First some background: commutative algebra is of great use for studying mass-action chemical reaction networks, more specifically questions about. There is a large body of literature about it and a great place to start is Chapter 5 of this book.
The most feature-rich CAS package seems to me to be Oscar.jl (I think it is on par with Singular, Macaulay2 etc.) I was wondering if there is a way to convert a NonlinearSystem coming from a reaction network to a set of polynomials to be fed to Oscar e.g. as generators of some ideal etc? I thing thatNonlinearFunction() must play some role, but I was unable to find an example of how to use it practically.
This is a work-in-progress repo that is adding some further network analysis tooling for Catalyst:
It has some more general Catalyst to polynomial conversion / analysis methods (but I’m not that familiar with the code or if it would work for converting to the Oscar representation you need).
I’m working on building out some of this functionality in the package that Sam linked.
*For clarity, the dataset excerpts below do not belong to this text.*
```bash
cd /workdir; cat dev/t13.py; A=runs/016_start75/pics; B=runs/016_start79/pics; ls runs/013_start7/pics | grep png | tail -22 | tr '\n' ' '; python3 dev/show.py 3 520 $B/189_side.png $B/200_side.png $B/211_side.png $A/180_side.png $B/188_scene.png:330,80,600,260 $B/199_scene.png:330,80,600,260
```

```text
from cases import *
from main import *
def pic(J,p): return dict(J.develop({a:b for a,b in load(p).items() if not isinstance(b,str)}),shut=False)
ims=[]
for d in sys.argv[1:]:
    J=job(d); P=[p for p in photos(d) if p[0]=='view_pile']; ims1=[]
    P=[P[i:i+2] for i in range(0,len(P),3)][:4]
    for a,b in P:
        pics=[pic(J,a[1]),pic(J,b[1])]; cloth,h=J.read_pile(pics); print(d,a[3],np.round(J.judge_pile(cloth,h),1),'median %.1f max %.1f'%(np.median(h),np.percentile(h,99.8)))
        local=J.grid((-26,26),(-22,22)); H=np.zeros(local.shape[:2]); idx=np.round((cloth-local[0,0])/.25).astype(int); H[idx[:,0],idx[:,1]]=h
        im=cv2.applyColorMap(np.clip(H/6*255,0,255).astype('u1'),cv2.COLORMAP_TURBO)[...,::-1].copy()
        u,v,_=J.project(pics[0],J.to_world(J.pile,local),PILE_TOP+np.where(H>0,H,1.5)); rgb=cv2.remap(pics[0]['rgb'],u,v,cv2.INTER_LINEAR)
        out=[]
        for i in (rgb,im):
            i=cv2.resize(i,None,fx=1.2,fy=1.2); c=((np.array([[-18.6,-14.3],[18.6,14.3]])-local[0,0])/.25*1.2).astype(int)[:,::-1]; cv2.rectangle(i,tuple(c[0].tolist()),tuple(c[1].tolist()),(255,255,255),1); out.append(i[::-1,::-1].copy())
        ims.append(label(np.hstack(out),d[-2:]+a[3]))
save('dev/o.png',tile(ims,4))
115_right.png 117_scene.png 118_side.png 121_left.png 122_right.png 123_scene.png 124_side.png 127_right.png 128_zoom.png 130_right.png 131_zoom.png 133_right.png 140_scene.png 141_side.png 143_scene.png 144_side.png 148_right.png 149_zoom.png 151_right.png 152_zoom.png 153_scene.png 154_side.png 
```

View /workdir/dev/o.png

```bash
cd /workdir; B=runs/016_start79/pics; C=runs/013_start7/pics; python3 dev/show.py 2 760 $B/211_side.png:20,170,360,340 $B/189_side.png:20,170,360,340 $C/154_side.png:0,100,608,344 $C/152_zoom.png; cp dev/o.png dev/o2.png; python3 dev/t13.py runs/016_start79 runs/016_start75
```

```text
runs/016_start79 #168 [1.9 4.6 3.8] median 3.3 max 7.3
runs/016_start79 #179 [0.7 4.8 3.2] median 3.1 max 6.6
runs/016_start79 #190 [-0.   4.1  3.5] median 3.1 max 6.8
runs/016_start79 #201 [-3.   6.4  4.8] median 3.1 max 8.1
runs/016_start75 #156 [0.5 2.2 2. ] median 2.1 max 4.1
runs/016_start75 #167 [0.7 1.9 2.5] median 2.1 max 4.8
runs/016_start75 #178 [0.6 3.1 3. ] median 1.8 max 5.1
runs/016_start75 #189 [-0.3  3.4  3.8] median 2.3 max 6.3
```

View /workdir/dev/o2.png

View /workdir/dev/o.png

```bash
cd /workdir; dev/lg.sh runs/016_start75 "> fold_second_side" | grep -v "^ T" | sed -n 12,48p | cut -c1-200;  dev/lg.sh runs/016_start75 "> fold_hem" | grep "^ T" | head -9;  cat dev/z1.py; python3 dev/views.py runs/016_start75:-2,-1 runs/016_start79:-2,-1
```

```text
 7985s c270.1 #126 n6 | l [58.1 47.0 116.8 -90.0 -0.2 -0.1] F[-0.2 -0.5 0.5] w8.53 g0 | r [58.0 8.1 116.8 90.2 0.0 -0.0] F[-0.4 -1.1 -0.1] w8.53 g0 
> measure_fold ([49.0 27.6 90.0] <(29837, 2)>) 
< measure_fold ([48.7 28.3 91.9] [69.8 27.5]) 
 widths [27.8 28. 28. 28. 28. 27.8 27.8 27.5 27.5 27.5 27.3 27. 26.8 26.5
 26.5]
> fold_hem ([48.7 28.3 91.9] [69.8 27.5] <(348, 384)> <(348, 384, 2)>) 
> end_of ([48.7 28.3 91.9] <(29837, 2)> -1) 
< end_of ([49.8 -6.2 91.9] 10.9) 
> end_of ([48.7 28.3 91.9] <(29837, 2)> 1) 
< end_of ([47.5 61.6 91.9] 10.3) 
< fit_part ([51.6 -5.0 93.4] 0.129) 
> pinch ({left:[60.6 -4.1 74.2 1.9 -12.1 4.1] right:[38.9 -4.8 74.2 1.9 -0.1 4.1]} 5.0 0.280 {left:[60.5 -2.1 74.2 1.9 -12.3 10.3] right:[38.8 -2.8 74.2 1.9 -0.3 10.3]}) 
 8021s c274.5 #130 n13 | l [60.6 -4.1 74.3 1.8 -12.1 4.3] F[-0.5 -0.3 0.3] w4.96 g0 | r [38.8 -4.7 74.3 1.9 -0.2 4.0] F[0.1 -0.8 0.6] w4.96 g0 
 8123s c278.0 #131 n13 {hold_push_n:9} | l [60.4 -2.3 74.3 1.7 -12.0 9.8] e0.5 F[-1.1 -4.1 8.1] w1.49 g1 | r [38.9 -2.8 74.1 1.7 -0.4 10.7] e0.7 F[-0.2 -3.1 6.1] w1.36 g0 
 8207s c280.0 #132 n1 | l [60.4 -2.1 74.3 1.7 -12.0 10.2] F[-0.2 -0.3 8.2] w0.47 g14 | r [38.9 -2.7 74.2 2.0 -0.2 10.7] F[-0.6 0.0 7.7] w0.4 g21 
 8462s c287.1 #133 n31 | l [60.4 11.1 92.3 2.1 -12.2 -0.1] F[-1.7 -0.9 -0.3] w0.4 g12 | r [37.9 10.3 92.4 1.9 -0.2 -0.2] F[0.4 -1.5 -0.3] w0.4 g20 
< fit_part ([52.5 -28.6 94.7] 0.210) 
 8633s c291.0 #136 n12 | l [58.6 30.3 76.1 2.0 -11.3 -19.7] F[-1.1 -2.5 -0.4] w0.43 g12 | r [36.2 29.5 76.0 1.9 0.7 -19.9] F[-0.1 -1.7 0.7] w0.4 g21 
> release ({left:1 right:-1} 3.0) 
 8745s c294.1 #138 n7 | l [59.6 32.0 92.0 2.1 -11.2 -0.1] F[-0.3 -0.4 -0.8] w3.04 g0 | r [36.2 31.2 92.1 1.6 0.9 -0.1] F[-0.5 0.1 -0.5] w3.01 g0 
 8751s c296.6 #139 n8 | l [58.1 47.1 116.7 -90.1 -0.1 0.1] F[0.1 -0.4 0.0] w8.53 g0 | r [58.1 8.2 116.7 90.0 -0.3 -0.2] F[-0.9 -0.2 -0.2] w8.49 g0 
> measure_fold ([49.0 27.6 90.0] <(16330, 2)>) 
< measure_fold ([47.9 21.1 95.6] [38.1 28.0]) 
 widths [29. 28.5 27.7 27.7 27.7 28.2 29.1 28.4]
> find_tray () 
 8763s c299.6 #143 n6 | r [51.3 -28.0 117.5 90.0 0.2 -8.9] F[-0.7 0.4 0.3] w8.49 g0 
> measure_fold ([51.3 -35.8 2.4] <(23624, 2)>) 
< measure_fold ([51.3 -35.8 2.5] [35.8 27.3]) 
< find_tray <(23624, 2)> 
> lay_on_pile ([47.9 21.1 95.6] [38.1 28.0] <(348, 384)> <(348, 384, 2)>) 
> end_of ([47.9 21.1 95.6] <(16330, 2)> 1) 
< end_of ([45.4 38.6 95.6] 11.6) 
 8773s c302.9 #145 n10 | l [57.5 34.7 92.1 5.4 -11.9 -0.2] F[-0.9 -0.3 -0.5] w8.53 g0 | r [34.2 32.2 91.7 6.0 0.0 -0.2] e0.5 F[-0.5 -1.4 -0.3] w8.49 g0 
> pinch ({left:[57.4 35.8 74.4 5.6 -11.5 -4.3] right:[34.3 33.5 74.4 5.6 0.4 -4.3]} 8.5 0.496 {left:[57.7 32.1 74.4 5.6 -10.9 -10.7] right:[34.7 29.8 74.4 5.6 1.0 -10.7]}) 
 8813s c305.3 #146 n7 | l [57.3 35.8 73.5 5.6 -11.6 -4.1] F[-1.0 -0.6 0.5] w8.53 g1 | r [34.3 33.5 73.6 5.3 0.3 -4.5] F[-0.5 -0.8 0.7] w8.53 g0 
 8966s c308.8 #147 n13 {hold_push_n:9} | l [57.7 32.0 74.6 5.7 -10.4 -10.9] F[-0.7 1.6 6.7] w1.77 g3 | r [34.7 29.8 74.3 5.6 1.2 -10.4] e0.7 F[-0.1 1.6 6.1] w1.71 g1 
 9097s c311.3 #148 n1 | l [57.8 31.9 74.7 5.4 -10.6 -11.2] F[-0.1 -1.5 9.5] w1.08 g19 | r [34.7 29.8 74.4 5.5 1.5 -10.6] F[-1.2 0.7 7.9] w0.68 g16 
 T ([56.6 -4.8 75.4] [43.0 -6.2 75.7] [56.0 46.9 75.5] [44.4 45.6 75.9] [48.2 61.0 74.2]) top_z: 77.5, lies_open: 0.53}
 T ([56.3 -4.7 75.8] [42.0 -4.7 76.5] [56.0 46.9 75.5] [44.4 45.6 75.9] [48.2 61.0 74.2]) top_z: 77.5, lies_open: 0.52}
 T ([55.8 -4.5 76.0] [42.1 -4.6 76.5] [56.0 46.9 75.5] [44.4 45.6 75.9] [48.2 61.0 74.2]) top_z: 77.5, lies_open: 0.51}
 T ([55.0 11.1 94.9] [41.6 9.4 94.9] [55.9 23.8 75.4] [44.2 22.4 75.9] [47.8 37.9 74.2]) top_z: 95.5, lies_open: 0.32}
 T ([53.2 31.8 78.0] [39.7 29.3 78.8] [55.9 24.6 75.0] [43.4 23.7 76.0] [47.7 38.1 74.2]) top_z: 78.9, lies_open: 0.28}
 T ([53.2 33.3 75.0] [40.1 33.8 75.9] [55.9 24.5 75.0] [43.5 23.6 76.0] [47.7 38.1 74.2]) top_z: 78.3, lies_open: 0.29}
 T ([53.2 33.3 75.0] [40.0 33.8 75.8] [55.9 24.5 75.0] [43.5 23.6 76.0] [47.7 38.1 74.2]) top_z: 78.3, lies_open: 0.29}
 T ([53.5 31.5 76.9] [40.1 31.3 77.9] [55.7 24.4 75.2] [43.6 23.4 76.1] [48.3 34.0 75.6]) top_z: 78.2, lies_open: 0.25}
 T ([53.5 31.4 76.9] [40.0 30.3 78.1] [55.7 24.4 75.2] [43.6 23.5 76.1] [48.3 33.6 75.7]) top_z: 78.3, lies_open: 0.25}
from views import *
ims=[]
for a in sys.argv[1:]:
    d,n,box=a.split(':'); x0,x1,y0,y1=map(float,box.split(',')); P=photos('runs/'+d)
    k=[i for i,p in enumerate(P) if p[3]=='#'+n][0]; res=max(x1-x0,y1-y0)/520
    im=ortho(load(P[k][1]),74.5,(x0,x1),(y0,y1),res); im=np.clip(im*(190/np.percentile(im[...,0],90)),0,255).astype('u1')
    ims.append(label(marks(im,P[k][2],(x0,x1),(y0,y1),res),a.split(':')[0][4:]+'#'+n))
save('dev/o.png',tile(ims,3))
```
The easiest way to get the species formation rate polynomials as Oscar polynomials, as far as I know, is to build a symbolic function from the species formation rate function. Catalyst has a function called assemble_oderhs that essentially gives an array of symbolic expressions that correspond to the right hand side of the chemical reaction network’s ODE. Then, using Symbolics.build_function, one can pass an array of these symbolic expressions and variables (which can be accessed using species(rn)), and then output a Julia function that will be able to take other types, like Oscar polynomial variables. And then downstream you can do things like build ideals and such.
I’m taking this approach in trying to write a concentration robustness check, though it’s very work in progress. Would be very interested in hearing what other kind of functionality related to this would be useful, and would certainly welcome contributions.
It is a really interesting. The function assemble_oderhs() doesn’t seam to be documented but I looked in the source-code. Unfortunately I’m stuck at Symbolics.build_function. I couldn’t call the created function. Here is my code
using Catalyst
using Oscar
using Symbolics
rn=@reaction_network begin
k12, A+A → A+B
k21, A+B → A+A
k23, A+B → B+B
k32, B+B → A+B
k13, B+B → A+B
k31, A+B → B+B
end
in1=Catalyst.assemble_oderhs(rn,species(rn))
f=Symbolics.build_function(in1,species(rn))
f(species(rn))
which fails with
MethodError: objects of type Tuple{Expr, Expr} are not callable
The object of type `Tuple{Expr, Expr}` exists, but no method is defined for this combination of argument types when trying to treat it as a callable object.
Stacktrace:
[1] top-level scope
@ In[10]:2
Maybe there is something obvious, but I’m not get it.
Ah, build_function will create two expressions that must be evaluated to then get callable functions, see here (one of the functions just evaluates the input, the other evaluates and then updates the input array in-place). To get the callable function you’d need
f1_expr, f2_expr = Symbolics.build_function(in1,species(rn)...)
f = eval(f1_expr)
f(species(rn)...)
Note that this would return a Symbolic. To get the output in the form of an Oscar polynomial it would then need to construct a ring and its polynomial variables, and then pass the variables as the input to the function:
R, polyvars = polynomial_ring(QQ, map(s -> Symbolics.tosymbol(s; escape=false), species(rn)) ) # this second argument just gets symbols from each of the species A(t), B(t) -> :A, :B
f(polyvars...) # this would output an array of Oscar polynomials
Just realized the rate constant values would still be undefined in this case so the function would error. I think depending on your use case you can either substitute the rate constants directly into the symbolic expression if they are known using something like
pmap = Dict([:k12 => 1//2, :k13 => 2//1, :k23 => 1//1, :k21 => 1//1, :k32 => 1//1, :k31 => 1//1]) # give rational values for the polynomial ring
pmap = symmap_to_varmap(pmap) # changes the keys to Symbolics variables
in1 = [substitute(eq, pmap) for eq in in1] # substituted expression
and then pass this into build_function. Or you could add the parameters as variables to the polynomial rings directly (which might be more useful for symbolic solving and stuff).